The heart, liver, spleen, lung, kidney and subcutaneous tumors of each group of mice were stripped, washed with PBS, fixed with paraformaldehyde, dehydrated, paraffin-embedded, sliced, stained with hematoxylin and eosin, dehydrated and mounted, observed under a microscope and photographed, and the effect of compound 23 on visceral tissues and gastric cancer tumors was examined.

(2) Western blotting experiment (Western Blot)

Tumor tissues (about 20mg) of mice cryopreserved with liquid nitrogen were removed, thawed on ice, and 200. mu.L of RIPA lysate (containing protease inhibitor and phosphatase inhibitor) was added to cut the tissue pieces into small pieces with tissue scissors on ice. And (3) fully cracking the tissue blocks by using ice ultrasound (Apml 45%), stopping ultrasound when no tissue blocks are visible to the naked eyes, centrifuging at the temperature of 4 ℃ and the speed of 15000rpm for 15-20min, taking supernatant into a new centrifuge tube, quantifying BCA, and carrying out subsequent experiments by using the Western blot as described above.

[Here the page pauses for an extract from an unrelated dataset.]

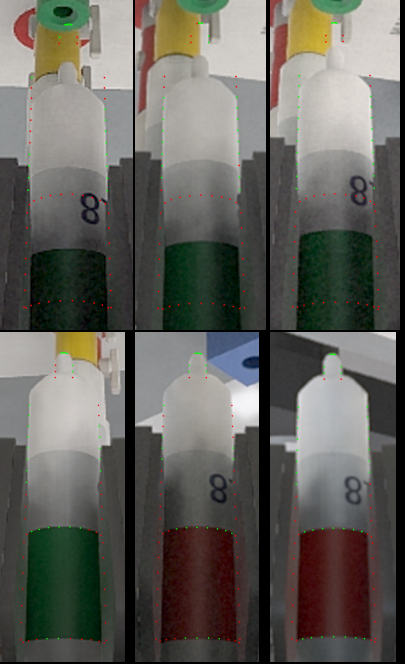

(3) Results of the experiment

Experimental results as shown in fig. 5, fig. (5A) shows that compound 23 is also able to inhibit phosphorylation of STAT3(pY705) and protein expression of its target gene in mouse in vivo experiments; FIG. 5B is a HE diagram showing the tumor exfoliated in groups of nude mice, showing significant increase in tumor tissue space and cell arrangement disorder in the group to which compound 23 was administered; FIG. 5C is a HE chart of heart, liver, spleen, lung and kidney peeled from each group of nude mice, showing that the cell arrangement distribution, shape and the like of each tissue are not significantly different among the groups.

It should be noted that the above embodiments are only used for illustrating the technical solutions of the present invention, and not for limiting the scope of the present invention, and that those skilled in the art can make other variations or modifications based on the above description and ideas, and all embodiments need not be exhaustive. Any modification, equivalent replacement, and improvement made within the spirit and principle of the present invention should be included in the protection scope of the claims of the present invention.